Sleep Loss and Hormone Levels
The effect a lack of sleep has on appetite seems to be related to the hunger-promoting hormone, ghrelin. One study found that as levels of leptin decreased by 18% during periods of sleep restriction, the levels of ghrelin, increased by 28%.

The study subjects' own ratings of their hunger and appetite levels were higher during sleep restriction than sleep extension. When they did not get enough sleep, the subjects reported craving carbohydrate-rich foods (+32%) more than other foods (+18%), possibly because the "tired" brain craves glucose, its major fuel.

How long you sleep can affect appetite as well. Short sleep is associated with higher morning ghrelin levels and lower leptin levels. Sleep loss may alter the ability of leptin and ghrelin to accurately signal caloric need, acting in concert to "fool" the body into thinking that it needs more energy.

Thirteen epidemiologic studies in adults and 8 in children have reported that sleep loss is associated with increased BMI. This association was observed in studies that enrolled subjects with different BMI, from lean or mildly overweight to obese, and from different countries and cultures. While the evidence for an association between sleep loss and obesity is rapidly building, it should be noted that nearly all studies have relied on subjective reports of sleep duration.

Taken together, the evidence from laboratory and epidemiologic studies raises the possibility that chronic sleep loss, a novel condition that seems to have become widespread in modern societies and particularly in the U.S., may play a role in the current epidemic of obesity. An increasing "sleep debt" has been considered as the number one non-traditional explanation for the epidemic of obesity, after the traditional causes — excessive caloric intake and decreased physical activity. Many recent studies suggest that sleep loss may in fact cause excessive food intake. This, however, is far from proven.

Sleep Loss and the Immune System
Adequate sleep is important for immune function. Sleep deprivation elevates levels of inflammatory markers such as interleukin-6, tumor necrosis factor and C-reactive protein suggest that the risk or severity of many medical conditions that involve chronic inflammation (e.g., cardiovascular disease, diabetes, arthritis) could be increased by sleep loss.

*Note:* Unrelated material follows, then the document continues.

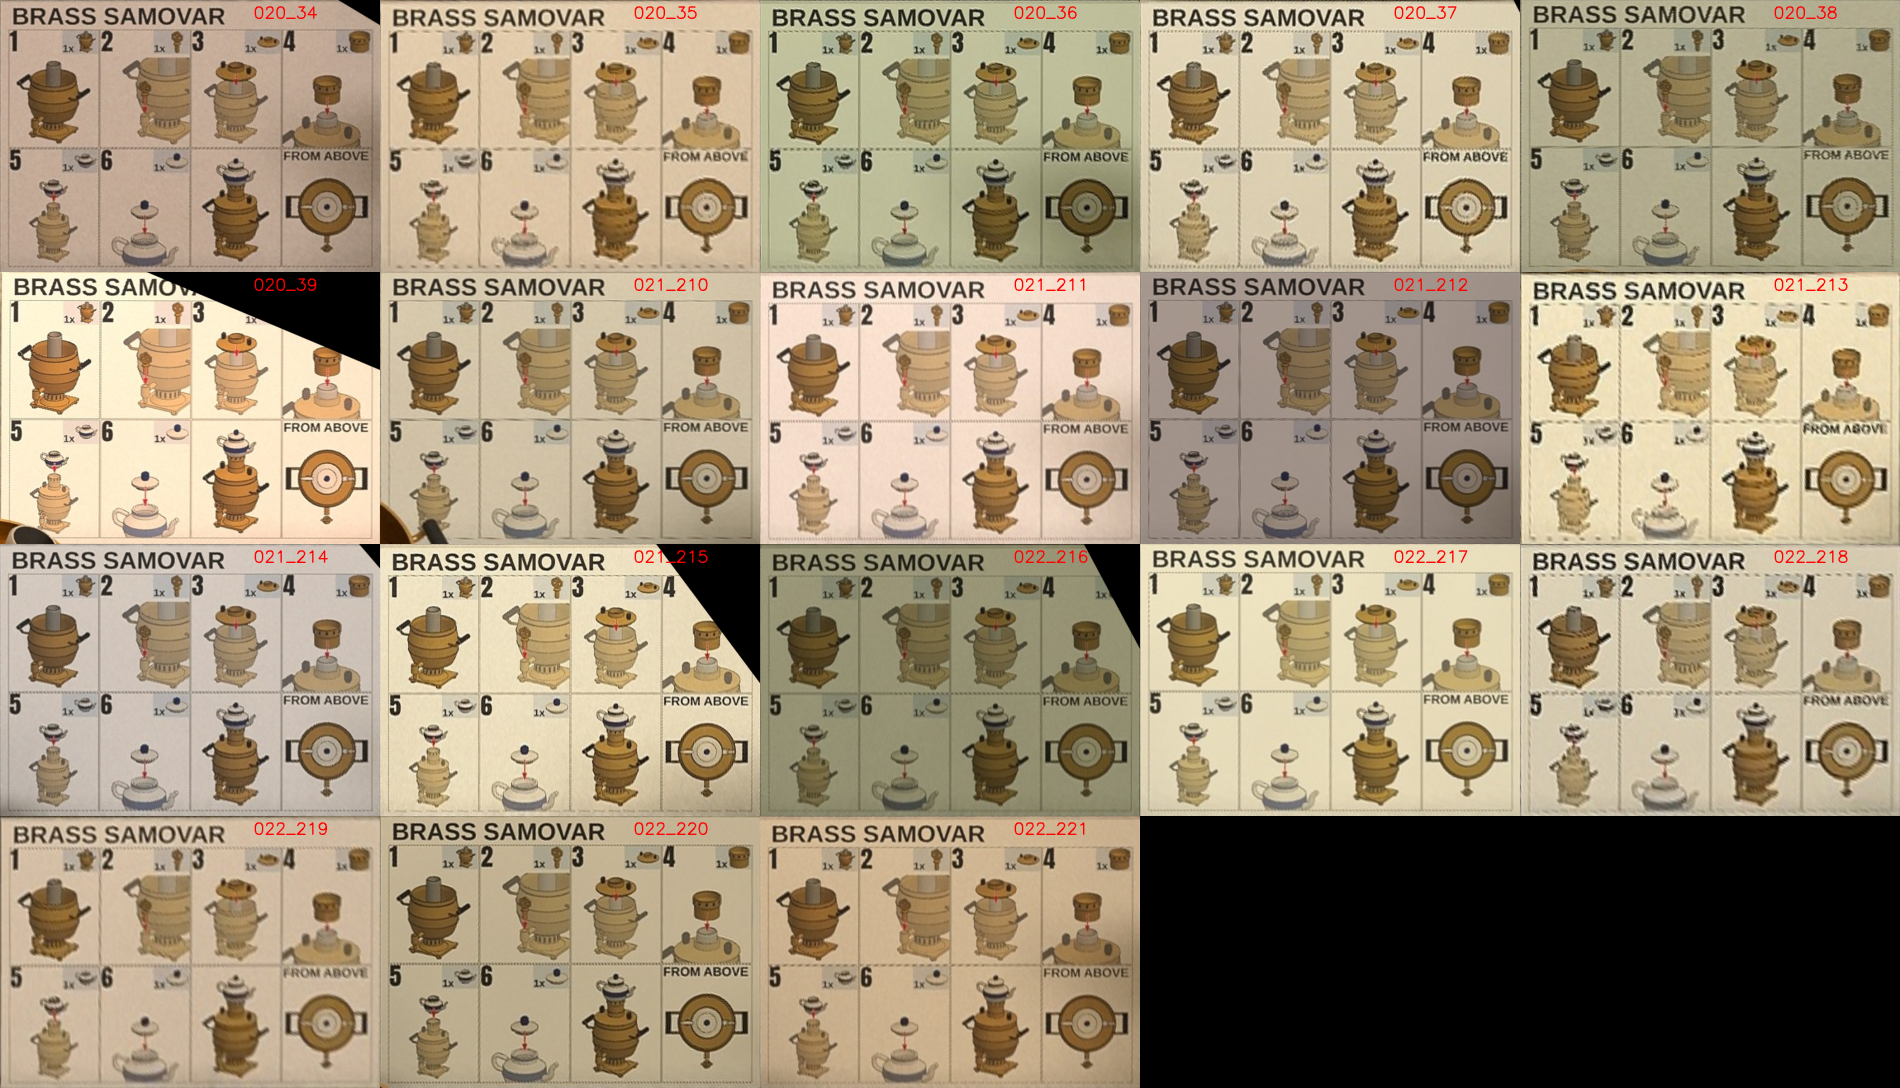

Sleep also seems to play an important role in efficient immune defense; the popular wisdom that not getting enough sleep increases your chances of catching a cold may well be true. One study examined the antibody response to hepatitis A vaccination over a 28-day period in healthy young subjects who either had a normal night of sleep following inoculation or were kept awake all night.33 Post-vaccination antibody levels were nearly 50% lower in those who had been sleep deprived, compared to those who had a normal night's sleep. Another study examined the response to influenza vaccination after 4 consecutive nights of partial sleep deprivation (only 4 hours per night) and continued bedtime restriction for 2 more nights, as compared to immunization preceded and followed by normal amounts of sleep.34 Figure 1 illustrates the findings.

Figure 1.
Antibody Titers in Sleep Deprived and Normal Sleep Subjects.
Figure 1


On average, antibody titers on the 10th day after immunization in those who had been sleep-deprived were half those of subjects with normal sleep. The two studies support the idea that sleep loss interferes with immune response. They also suggest that prior sleep history should possibly be considered when people are undergoing vaccination. It is also possible that some of the well-documented effects of stress on immune function could be aggravated by sleep loss and that the loss of sleep time and quality that come with aging may explain why vaccines are not as effective in the elderly.

Conclusions
Clearly, adequate sleep is essential, not only for the brain but also for the rest of the body. Recent studies suggest that sleep loss, a very common condition in modern society, could be a risk factor for several major chronic diseases, including obesity and diabetes.